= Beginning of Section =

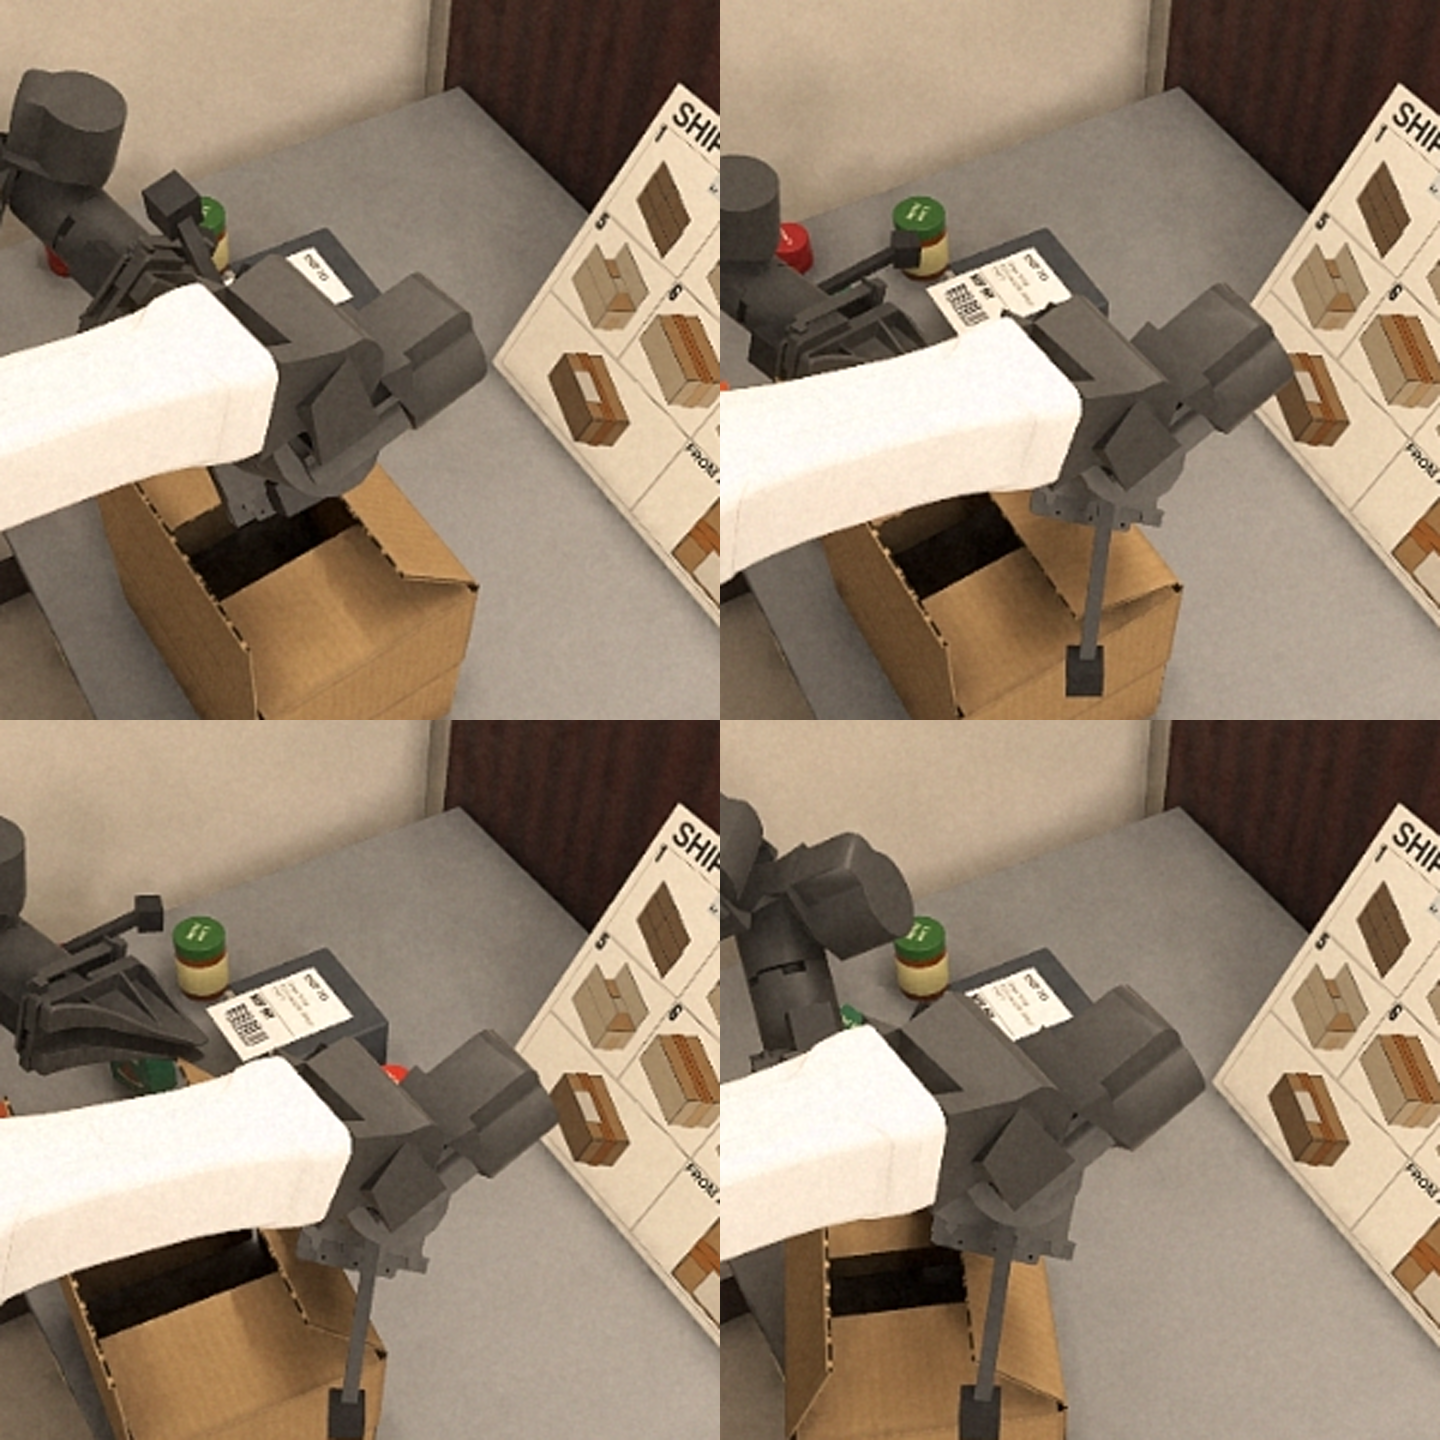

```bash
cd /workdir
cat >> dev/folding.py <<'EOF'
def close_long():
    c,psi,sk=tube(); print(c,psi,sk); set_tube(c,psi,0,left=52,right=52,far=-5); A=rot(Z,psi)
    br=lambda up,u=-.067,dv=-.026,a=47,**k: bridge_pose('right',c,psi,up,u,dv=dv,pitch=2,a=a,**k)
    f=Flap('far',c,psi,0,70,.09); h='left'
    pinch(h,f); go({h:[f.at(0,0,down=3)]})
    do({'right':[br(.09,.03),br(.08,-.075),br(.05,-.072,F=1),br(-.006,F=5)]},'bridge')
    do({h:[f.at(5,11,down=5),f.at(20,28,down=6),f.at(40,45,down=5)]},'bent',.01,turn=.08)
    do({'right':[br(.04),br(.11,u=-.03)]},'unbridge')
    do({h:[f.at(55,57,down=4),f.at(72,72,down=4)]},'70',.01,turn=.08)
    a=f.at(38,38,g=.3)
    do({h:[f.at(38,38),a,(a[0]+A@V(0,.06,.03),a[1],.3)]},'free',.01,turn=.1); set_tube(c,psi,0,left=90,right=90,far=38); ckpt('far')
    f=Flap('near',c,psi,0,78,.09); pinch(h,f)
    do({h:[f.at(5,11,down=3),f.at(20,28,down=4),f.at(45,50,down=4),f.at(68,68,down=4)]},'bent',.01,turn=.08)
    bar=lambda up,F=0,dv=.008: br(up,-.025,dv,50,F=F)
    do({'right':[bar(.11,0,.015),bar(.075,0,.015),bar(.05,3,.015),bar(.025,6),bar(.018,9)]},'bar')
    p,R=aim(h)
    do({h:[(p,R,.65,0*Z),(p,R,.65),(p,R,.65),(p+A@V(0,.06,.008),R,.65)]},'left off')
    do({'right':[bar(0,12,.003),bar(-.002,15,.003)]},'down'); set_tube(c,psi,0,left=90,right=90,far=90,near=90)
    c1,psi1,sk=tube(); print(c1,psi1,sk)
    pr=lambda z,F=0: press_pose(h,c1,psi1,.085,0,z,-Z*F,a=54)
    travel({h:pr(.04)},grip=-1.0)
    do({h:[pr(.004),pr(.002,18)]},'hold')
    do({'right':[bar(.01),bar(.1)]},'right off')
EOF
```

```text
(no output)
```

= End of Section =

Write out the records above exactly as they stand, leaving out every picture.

```bash
cd /workdir
cat >> dev/folding.py <<'EOF'
def close_long():
    c,psi,sk=tube(); print(c,psi,sk); set_tube(c,psi,0,left=52,right=52,far=-5); A=rot(Z,psi)
    br=lambda up,u=-.067,dv=-.026,a=47,**k: bridge_pose('right',c,psi,up,u,dv=dv,pitch=2,a=a,**k)
    f=Flap('far',c,psi,0,70,.09); h='left'
    pinch(h,f); go({h:[f.at(0,0,down=3)]})
    do({'right':[br(.09,.03),br(.08,-.075),br(.05,-.072,F=1),br(-.006,F=5)]},'bridge')
    do({h:[f.at(5,11,down=5),f.at(20,28,down=6),f.at(40,45,down=5)]},'bent',.01,turn=.08)
    do({'right':[br(.04),br(.11,u=-.03)]},'unbridge')
    do({h:[f.at(55,57,down=4),f.at(72,72,down=4)]},'70',.01,turn=.08)
    a=f.at(38,38,g=.3)
    do({h:[f.at(38,38),a,(a[0]+A@V(0,.06,.03),a[1],.3)]},'free',.01,turn=.1); set_tube(c,psi,0,left=90,right=90,far=38); ckpt('far')
    f=Flap('near',c,psi,0,78,.09); pinch(h,f)
    do({h:[f.at(5,11,down=3),f.at(20,28,down=4),f.at(45,50,down=4),f.at(68,68,down=4)]},'bent',.01,turn=.08)
    bar=lambda up,F=0,dv=.008: br(up,-.025,dv,50,F=F)
    do({'right':[bar(.11,0,.015),bar(.075,0,.015),bar(.05,3,.015),bar(.025,6),bar(.018,9)]},'bar')
    p,R=aim(h)
    do({h:[(p,R,.65,0*Z),(p,R,.65),(p,R,.65),(p+A@V(0,.06,.008),R,.65)]},'left off')
    do({'right':[bar(0,12,.003),bar(-.002,15,.003)]},'down'); set_tube(c,psi,0,left=90,right=90,far=90,near=90)
    c1,psi1,sk=tube(); print(c1,psi1,sk)
    pr=lambda z,F=0: press_pose(h,c1,psi1,.085,0,z,-Z*F,a=54)
    travel({h:pr(.04)},grip=-1.0)
    do({h:[pr(.004),pr(.002,18)]},'hold')
    do({'right':[bar(.01),bar(.1)]},'right off')
EOF
```

```text
(no output)
```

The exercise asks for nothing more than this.